Хендрик надулся, аж чуть не лопнул, трижды что-то пытался сказать, видимо, брань глотал, а потом все-таки не выдержал и завопил: — Да голодранец он!!! Не надо нам таких женихов!

— Я голодранец?! — не тише завопил Эймар. — Я? Баронесса, опять меня оскорбляют ни за что!

— Тихо! — Марта кивнула Антону, и тот опять лупанул молотком по меди. Вот сейчас это было к месту. — Мы хотим выслушать отца обвиняемого. Владетель Эймар, расскажите, какую долю в наследстве имеет ваш сын?

Поднялся Герко Эймар, тоже баронессе знакомый с давних лет. Пролез между скамей, вышел в центр залы, поклонился, как положено, оправил кафтан и начал перечислять. Что это надолго, Марта знала, потому его и спросила. Пока он все лодки, постройки и огороды, то есть, родовые владения пересчитает, Хендрик от досады лопнет. Нашел, кого голодранцем обзывать. У самого пять девиц, радовался бы, что старшую пристроит — а он выпендривается. Небось, хотел свою рыжую выдать за Элибо? Ну, додумался. Чудные они, Дамиры: вроде и свои, а с дурниной какой-то, все хотят на столичную ногу жить…
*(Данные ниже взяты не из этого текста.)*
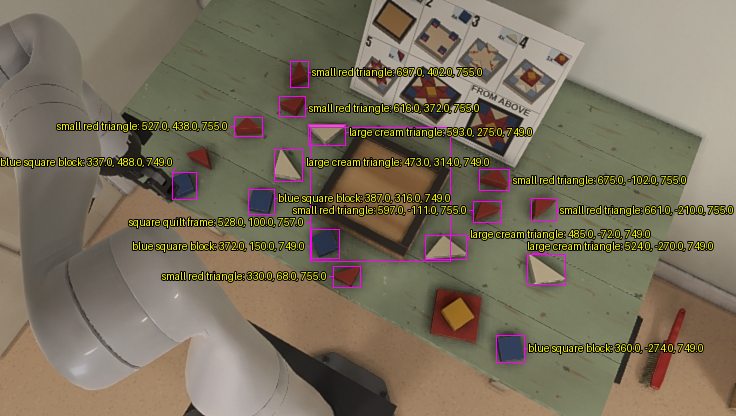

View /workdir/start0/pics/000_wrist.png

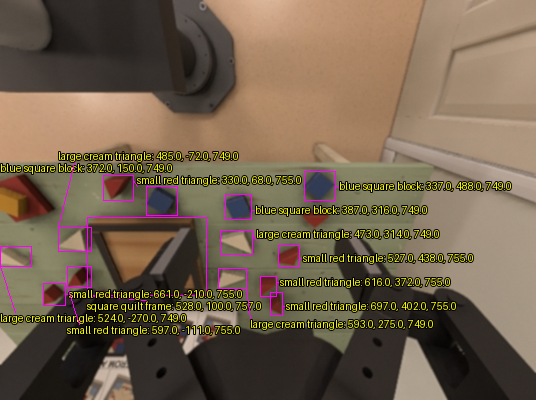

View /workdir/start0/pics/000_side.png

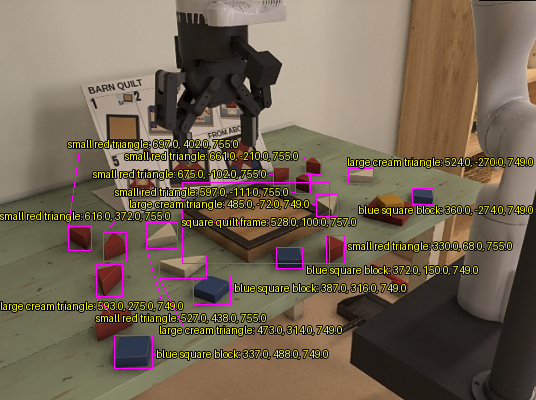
— Достаточно, — кивнула Марта. — Мы выслушали, и решение будет такое: девицу Марлиз, дочь владетелей Дамиров, с Эймаром, сыном владетелей Эймаров, обвенчать немедля, дабы не было разврата. За то, что невинность девицы Марлиз нарушил, выплатить владетелям Дамирам штраф, сто сеоринов, и на церковь пожертвовать еще сто. Приданое, — Марта строго посмотрела на Хендрика, — за девицей дать, как обычно.